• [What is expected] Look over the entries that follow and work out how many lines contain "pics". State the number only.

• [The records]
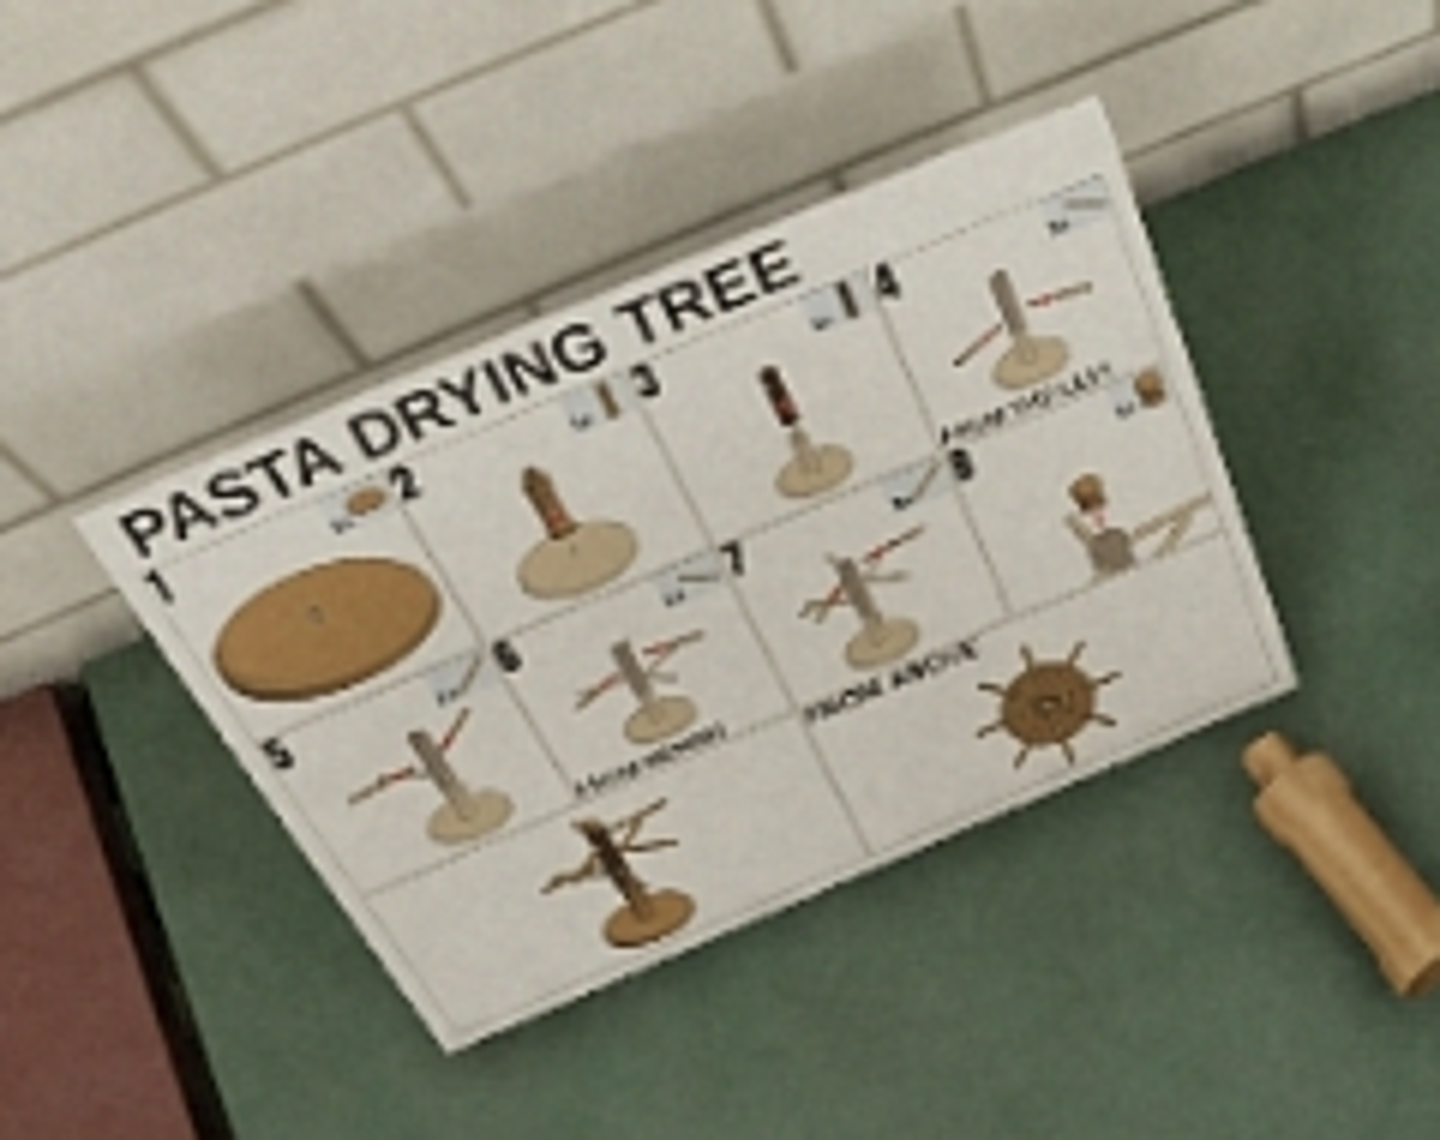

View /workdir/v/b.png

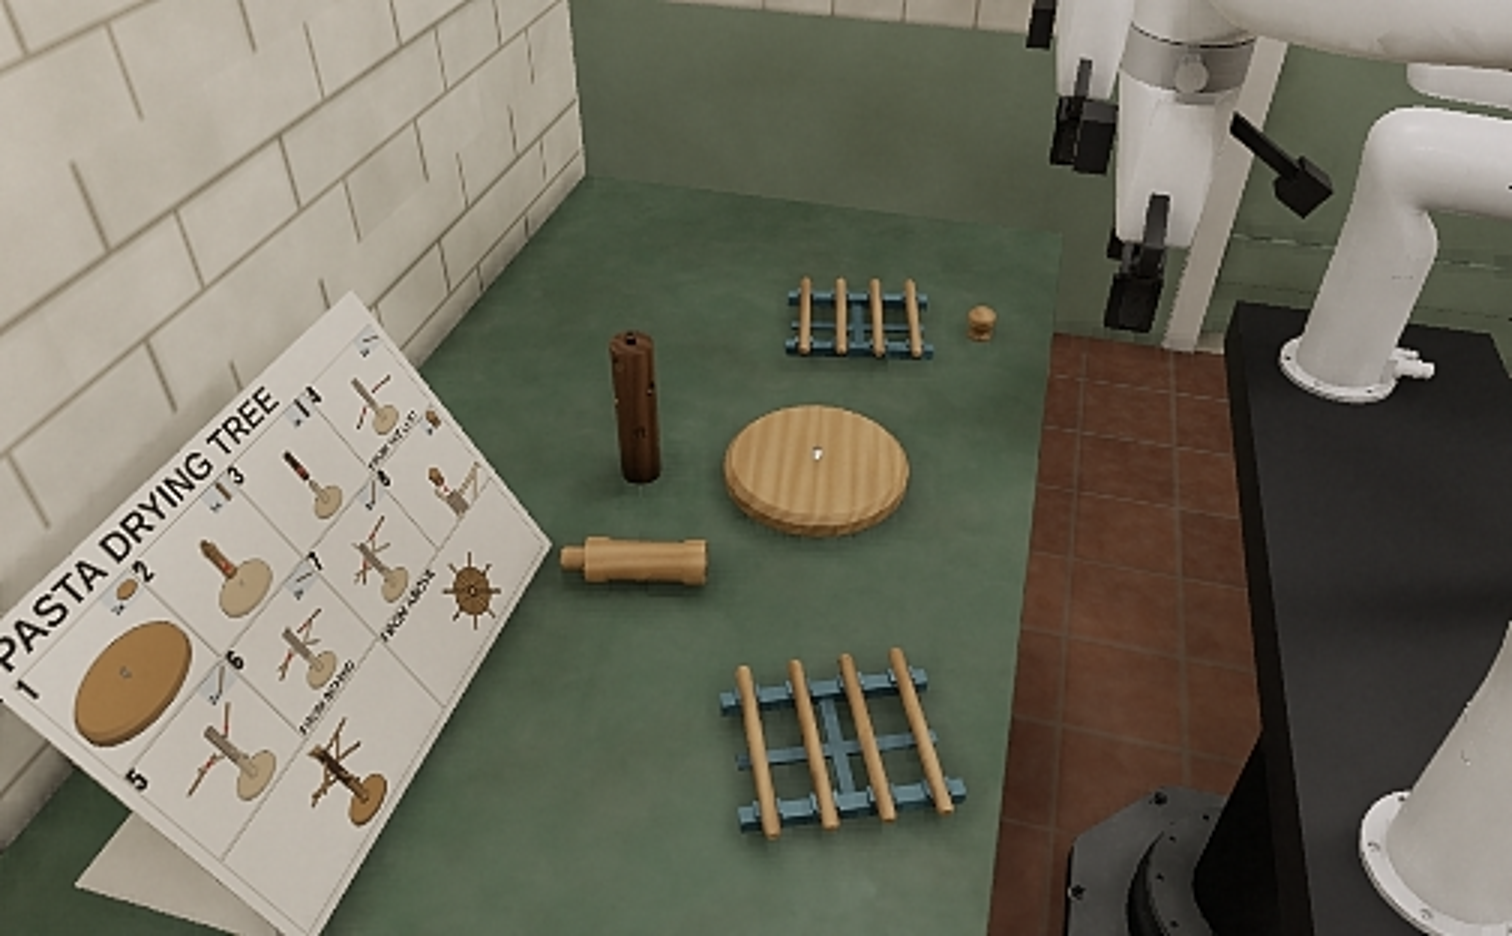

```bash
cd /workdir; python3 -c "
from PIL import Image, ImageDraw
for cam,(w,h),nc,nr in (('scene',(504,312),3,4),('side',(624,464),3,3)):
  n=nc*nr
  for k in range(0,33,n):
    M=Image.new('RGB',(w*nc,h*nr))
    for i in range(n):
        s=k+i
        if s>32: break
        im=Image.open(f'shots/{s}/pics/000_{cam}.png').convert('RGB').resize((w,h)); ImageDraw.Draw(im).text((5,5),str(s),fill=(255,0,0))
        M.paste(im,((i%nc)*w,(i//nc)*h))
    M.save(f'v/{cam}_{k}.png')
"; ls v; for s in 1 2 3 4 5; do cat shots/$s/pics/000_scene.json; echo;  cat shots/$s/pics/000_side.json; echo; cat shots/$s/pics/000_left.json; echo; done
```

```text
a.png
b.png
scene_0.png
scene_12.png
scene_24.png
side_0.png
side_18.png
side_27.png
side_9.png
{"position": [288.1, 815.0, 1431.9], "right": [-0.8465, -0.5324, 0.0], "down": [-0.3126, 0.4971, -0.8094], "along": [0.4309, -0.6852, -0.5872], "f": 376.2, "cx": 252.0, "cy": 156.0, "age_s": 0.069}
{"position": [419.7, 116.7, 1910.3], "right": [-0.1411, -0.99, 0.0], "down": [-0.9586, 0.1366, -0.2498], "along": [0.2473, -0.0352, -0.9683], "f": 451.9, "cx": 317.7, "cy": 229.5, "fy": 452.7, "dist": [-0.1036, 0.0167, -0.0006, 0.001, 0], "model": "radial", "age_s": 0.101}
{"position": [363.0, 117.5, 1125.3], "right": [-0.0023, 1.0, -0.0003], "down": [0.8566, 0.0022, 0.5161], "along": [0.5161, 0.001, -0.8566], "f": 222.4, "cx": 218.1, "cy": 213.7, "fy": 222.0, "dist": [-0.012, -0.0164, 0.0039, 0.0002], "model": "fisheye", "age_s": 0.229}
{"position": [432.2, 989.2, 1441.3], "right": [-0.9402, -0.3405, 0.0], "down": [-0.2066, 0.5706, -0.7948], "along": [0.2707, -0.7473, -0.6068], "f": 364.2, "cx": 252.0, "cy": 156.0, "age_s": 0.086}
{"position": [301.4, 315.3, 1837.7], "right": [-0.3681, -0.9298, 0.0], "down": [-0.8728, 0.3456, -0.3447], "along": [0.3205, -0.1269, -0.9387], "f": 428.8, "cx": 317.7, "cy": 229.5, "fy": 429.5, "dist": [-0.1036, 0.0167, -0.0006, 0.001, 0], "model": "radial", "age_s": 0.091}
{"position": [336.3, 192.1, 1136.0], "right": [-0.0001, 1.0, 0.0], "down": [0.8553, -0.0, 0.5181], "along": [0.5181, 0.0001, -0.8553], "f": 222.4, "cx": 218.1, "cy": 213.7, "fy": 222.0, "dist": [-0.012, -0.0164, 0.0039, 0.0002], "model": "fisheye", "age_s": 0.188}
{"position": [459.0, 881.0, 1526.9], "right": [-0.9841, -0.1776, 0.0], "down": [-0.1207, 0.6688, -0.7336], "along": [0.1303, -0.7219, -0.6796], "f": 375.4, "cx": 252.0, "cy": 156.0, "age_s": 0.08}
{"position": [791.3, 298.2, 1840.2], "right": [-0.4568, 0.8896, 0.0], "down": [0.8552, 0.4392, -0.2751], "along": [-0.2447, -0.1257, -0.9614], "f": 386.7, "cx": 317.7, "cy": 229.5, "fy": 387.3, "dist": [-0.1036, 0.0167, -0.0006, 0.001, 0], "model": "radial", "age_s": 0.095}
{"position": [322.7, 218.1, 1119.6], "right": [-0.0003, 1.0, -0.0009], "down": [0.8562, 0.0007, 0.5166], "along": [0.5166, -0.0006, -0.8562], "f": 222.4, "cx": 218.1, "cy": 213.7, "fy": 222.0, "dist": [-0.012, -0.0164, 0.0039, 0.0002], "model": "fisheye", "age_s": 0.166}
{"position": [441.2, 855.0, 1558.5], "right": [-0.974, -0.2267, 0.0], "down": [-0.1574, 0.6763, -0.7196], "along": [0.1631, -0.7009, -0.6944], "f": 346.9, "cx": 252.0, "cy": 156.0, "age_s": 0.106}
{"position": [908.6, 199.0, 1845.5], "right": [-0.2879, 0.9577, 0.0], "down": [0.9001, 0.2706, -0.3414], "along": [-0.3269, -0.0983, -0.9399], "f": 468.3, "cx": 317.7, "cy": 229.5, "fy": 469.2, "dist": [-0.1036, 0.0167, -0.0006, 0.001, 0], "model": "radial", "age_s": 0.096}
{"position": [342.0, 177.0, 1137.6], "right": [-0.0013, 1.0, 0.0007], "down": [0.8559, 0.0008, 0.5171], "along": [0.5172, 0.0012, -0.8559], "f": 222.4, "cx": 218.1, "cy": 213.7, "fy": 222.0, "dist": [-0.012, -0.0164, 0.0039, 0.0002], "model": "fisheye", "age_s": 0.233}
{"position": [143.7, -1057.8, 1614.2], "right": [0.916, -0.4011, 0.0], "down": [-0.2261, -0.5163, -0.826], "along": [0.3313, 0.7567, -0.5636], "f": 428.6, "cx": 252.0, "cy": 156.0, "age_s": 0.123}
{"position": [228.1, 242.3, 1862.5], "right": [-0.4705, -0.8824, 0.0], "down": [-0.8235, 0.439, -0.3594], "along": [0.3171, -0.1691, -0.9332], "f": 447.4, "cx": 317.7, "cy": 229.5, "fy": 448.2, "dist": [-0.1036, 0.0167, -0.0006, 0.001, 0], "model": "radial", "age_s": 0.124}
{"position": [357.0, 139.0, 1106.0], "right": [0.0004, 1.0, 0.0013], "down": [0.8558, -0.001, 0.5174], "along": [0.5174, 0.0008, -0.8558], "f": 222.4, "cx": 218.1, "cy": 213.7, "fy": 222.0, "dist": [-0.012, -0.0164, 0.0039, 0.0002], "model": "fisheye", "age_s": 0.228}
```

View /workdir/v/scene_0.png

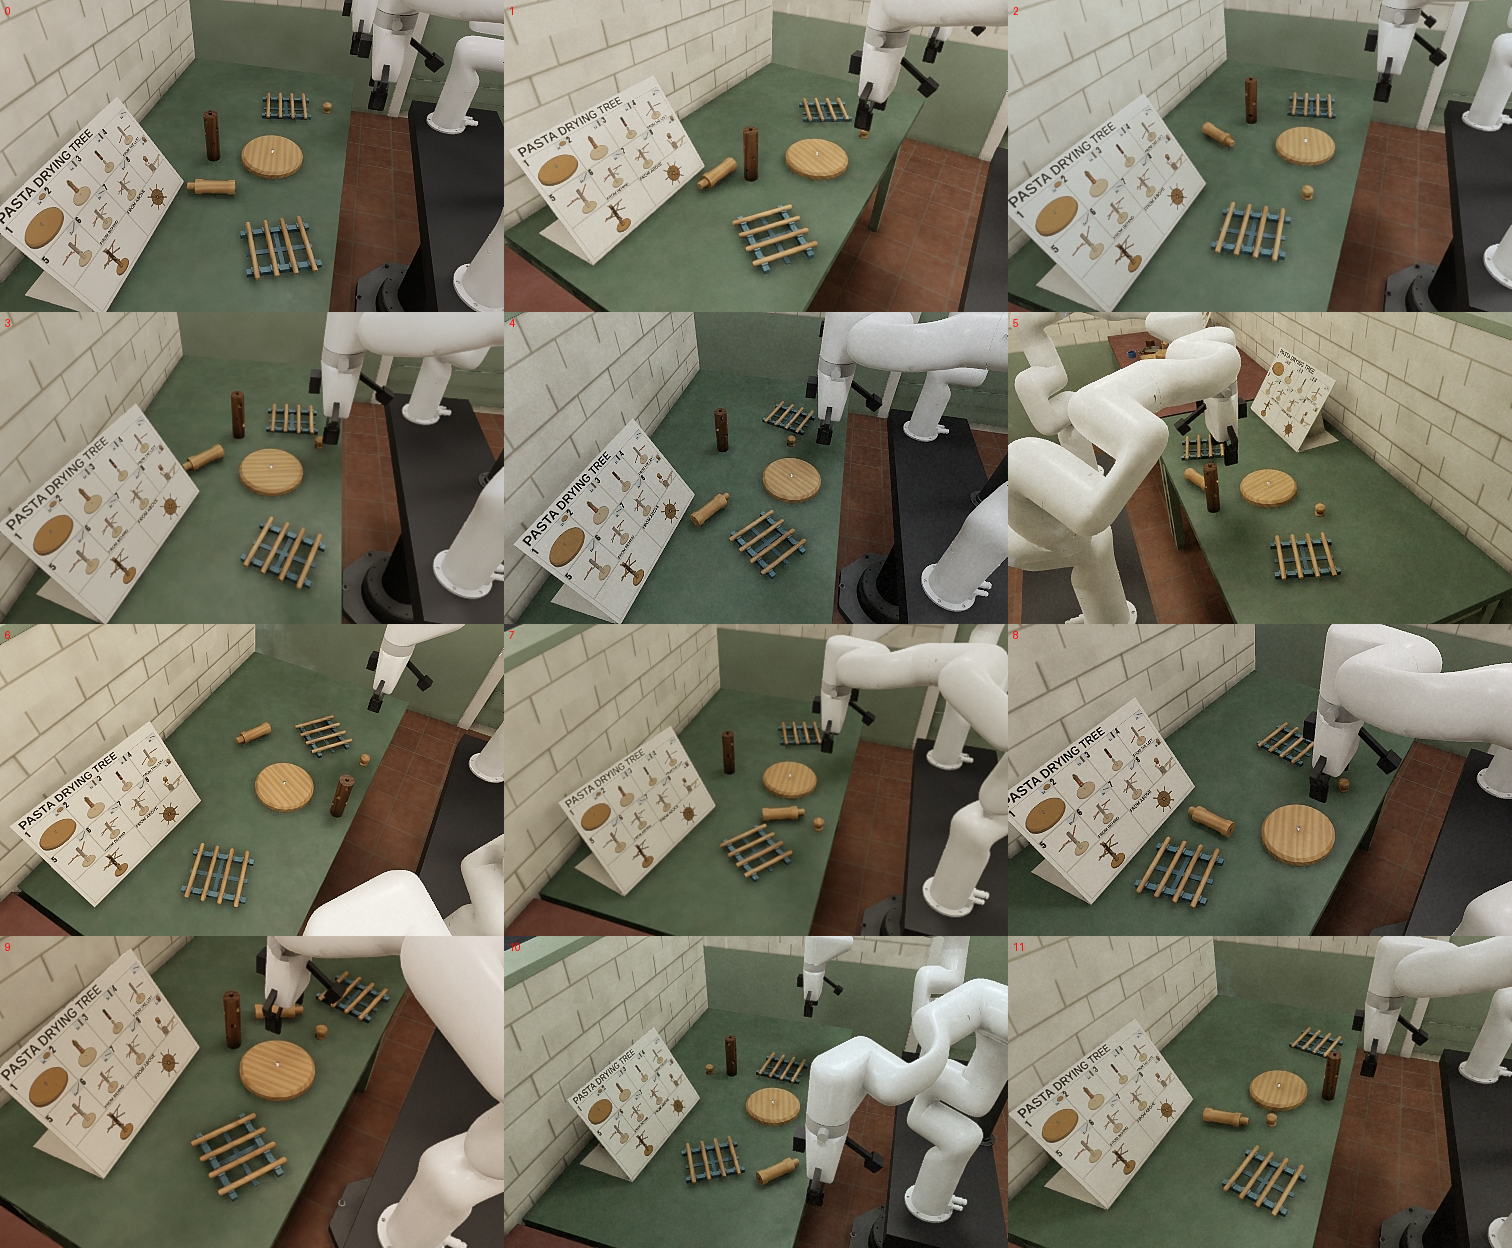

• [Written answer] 2